Nel campo, che era enorme (2,5 chilometri di lunghezza per 2 di larghezza), c’è oggi il monumento alle vittime delle nazioni e una serie di targhe commemorative nelle 23 lingue usate dai prigionieri. Sul monumento è scritto: "Per sempre lasciate che questo posto sia un grido di disperazione e un avvertimento per l’umanità, dove i nazisti uccisero 1,5 milioni di uomini, donne e bambini, per lo più ebrei, provenienti da vari paesi d’Europa. Auschwitz-Birkenau 1940-1945"
Presenti un migliaio di persone, il Papa si è fermato a pregare davanti alle lapidi e ha deposto una lampada e una lettera ed è rimasto in piedi in silenzio in ascolto del canto del salmo 130, il "De profundis", in ebraico dal rabbino capo di Polonia, Michael Schudrich, e in polacco da un sacerdote.
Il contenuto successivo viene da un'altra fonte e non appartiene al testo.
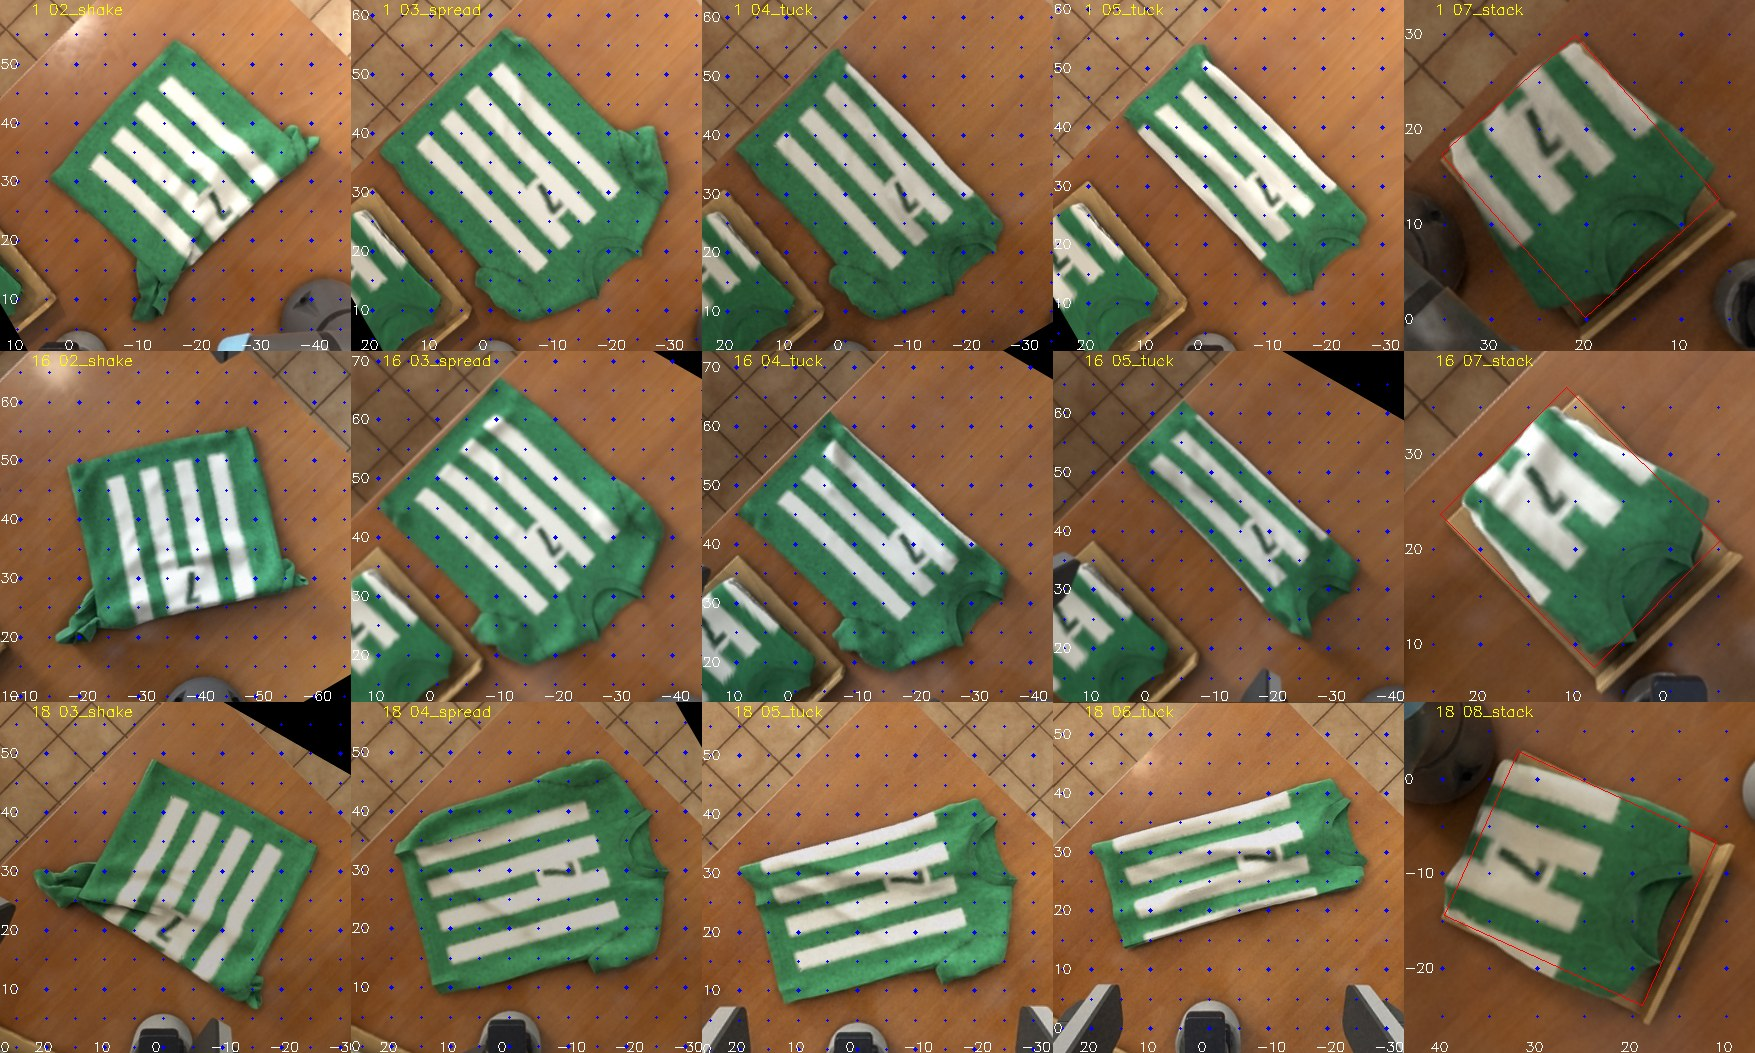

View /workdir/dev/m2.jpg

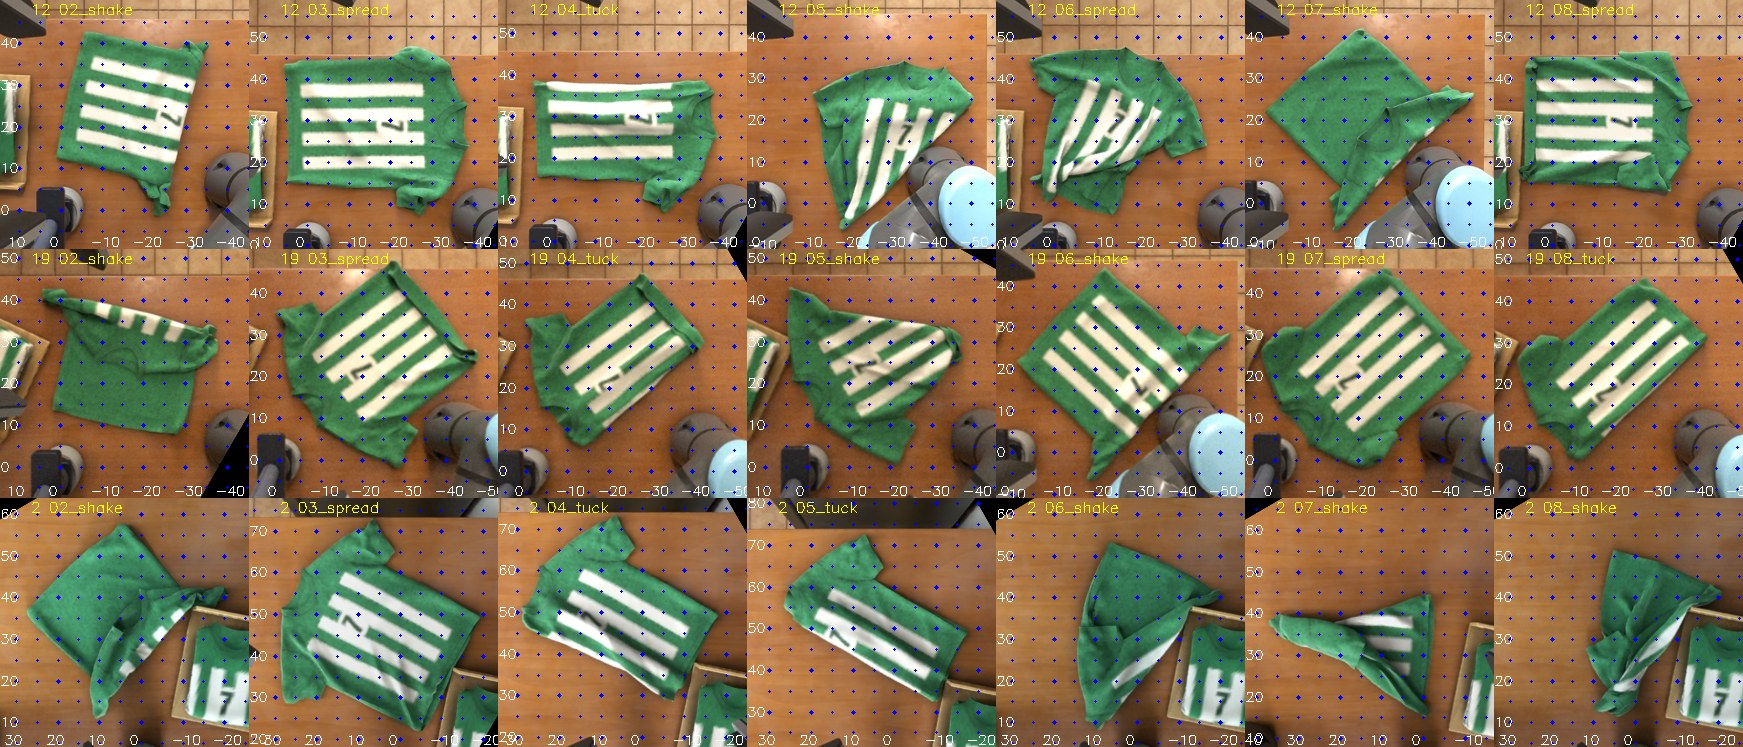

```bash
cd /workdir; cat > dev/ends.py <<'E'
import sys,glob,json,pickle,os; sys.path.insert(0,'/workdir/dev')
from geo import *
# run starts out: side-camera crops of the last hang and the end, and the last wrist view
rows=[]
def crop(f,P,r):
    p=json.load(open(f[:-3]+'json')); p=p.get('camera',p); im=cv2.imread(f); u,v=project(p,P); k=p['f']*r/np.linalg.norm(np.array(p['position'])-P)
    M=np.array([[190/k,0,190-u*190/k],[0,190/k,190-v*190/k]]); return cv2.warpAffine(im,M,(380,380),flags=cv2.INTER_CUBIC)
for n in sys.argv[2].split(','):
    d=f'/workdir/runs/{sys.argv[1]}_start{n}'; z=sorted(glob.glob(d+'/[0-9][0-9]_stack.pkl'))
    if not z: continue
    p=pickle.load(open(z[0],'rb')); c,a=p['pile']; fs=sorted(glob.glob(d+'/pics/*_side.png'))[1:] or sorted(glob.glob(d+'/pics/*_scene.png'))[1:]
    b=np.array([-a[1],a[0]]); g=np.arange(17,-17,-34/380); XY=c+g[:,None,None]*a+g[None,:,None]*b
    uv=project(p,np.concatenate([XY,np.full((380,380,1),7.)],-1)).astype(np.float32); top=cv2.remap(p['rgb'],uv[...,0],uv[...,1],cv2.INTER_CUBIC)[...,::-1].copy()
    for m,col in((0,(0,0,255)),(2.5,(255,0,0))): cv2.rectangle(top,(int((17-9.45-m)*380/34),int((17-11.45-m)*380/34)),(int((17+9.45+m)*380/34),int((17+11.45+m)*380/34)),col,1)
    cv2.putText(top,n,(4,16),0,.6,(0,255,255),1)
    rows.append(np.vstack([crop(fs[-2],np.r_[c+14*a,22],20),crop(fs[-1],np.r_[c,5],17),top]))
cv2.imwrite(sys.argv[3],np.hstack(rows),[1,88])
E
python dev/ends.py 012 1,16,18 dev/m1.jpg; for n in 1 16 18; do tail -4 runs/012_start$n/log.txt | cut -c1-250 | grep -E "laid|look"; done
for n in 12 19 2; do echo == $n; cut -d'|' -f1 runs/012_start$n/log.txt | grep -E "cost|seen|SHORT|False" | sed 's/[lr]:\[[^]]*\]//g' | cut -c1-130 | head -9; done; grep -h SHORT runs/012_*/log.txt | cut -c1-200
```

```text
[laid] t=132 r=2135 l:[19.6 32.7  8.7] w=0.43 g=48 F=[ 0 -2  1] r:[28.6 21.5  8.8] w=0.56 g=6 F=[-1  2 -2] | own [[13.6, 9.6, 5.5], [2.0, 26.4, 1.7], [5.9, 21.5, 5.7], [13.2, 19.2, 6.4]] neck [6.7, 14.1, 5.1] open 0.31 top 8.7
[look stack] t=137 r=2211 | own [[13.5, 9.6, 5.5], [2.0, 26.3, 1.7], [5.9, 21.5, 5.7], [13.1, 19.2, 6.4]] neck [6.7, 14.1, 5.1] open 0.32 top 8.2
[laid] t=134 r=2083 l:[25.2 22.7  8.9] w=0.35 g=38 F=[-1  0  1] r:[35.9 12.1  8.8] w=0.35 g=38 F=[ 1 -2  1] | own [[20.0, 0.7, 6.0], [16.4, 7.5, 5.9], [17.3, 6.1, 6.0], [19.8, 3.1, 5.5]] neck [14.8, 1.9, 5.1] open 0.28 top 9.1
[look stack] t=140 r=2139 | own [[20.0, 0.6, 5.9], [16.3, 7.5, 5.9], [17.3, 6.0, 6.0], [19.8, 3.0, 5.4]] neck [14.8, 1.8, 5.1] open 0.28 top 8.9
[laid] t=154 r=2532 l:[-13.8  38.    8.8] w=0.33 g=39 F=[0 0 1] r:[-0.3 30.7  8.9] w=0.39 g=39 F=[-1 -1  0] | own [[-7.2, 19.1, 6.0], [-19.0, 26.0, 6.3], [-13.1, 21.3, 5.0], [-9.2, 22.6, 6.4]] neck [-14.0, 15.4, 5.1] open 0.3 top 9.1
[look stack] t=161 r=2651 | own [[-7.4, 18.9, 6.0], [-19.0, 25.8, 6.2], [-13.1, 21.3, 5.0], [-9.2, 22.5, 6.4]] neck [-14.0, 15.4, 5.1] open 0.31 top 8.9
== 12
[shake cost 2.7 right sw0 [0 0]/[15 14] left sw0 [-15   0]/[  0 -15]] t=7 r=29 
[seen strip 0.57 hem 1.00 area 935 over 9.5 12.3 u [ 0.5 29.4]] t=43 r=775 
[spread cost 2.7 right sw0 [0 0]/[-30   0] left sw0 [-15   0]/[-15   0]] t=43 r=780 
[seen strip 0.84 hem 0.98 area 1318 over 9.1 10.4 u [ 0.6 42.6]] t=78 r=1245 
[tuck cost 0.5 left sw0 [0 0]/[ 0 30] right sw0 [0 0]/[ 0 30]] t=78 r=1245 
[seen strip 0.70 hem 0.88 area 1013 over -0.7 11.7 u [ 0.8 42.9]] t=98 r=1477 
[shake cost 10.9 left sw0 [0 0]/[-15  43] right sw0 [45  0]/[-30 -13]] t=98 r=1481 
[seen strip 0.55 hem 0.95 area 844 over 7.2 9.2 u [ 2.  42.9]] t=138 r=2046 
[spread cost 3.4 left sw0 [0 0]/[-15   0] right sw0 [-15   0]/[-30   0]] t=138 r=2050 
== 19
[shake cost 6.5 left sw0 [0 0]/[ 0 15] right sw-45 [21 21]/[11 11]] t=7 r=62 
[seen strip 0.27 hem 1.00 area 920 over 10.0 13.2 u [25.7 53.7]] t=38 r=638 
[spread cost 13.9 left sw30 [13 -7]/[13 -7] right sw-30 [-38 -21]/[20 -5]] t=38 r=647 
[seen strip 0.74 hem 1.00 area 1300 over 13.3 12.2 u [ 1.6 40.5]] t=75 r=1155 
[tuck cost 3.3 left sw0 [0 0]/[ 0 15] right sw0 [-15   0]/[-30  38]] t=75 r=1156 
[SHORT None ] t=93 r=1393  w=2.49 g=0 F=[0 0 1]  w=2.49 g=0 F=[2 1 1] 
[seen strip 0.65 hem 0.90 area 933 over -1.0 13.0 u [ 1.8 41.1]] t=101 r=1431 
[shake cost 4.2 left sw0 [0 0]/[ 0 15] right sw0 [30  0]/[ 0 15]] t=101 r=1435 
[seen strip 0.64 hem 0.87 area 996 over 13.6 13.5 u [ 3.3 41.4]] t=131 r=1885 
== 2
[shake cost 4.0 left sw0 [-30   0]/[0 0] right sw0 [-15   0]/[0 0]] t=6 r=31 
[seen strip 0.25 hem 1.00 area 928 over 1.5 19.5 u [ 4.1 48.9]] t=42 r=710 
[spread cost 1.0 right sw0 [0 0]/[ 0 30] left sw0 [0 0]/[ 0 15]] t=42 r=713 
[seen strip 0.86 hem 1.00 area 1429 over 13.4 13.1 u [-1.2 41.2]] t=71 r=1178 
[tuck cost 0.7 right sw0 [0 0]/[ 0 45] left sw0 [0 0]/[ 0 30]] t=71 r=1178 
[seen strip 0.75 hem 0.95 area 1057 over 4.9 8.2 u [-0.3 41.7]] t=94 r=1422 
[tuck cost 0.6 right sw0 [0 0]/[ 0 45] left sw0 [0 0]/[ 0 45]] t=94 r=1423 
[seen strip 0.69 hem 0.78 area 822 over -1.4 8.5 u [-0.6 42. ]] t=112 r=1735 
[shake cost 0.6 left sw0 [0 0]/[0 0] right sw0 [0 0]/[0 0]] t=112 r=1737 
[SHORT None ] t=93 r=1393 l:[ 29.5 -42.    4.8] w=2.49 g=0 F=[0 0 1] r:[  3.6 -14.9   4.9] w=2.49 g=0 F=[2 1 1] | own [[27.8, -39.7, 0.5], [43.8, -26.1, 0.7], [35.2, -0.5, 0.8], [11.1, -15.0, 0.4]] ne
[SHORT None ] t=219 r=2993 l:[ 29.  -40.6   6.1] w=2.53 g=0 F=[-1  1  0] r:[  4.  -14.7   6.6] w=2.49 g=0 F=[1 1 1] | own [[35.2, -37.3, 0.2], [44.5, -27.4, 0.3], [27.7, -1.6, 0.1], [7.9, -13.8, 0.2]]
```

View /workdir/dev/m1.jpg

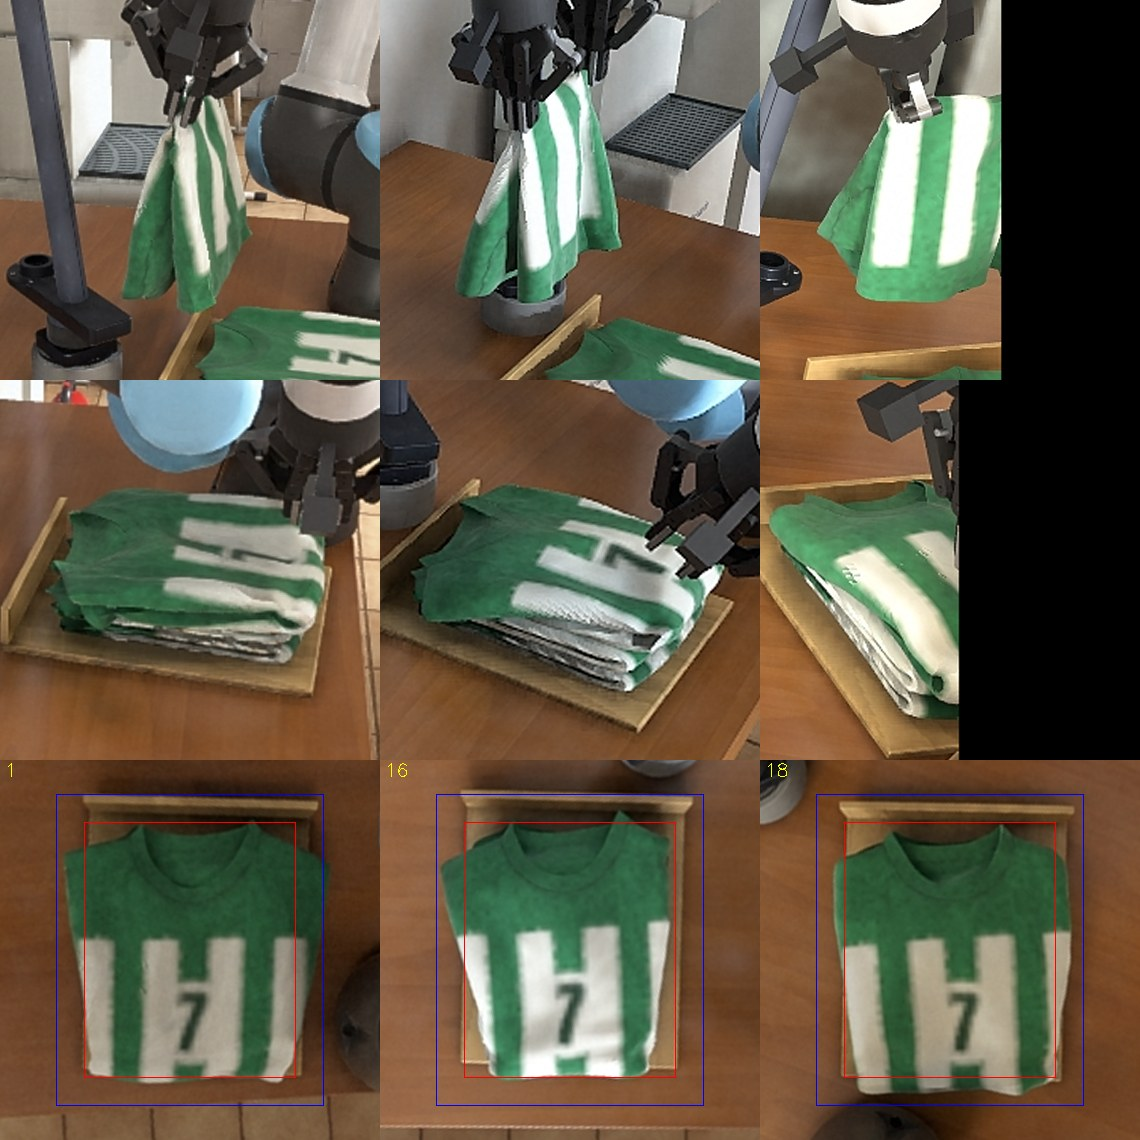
Francesco ha poi salutato 12 "giusti delle nazioni", persone che salvarono singoli o famiglie ebree durante la persecuzione nazista, ufficialmente riconosciuti tali dal memoriale della Shoah di Gerusalemme, lo Yad Vashem: Maria Jamro Augustyn, Anna Stupnicka Bando, Miroslawa Gruszczynska, Lucja Jurczak, Witold Lisowski, Maria Bozek Nowak, Irena Krzysztalowska Sanderska - Rzonca, Alicja Szczepaniak Schnepf, Stanislaw Swierczewski, Józef Walaszczyk, Ryszard Zielinski, Tadeusz Burchacki. Erano presenti anche suor Matylda Getter, in rappresentanza delle francescane che salvarono 500 bambini del ghetto di Varsavia, e padre Stanisław Ruszała, parroco di Markowa, un paese dove viveva la famiglia cattolica Ulma che fu sterminata, tutti compresi i loro sette bambini, per aver ospitato ebrei, e per i quali è stata avviata una causa di beatificazione.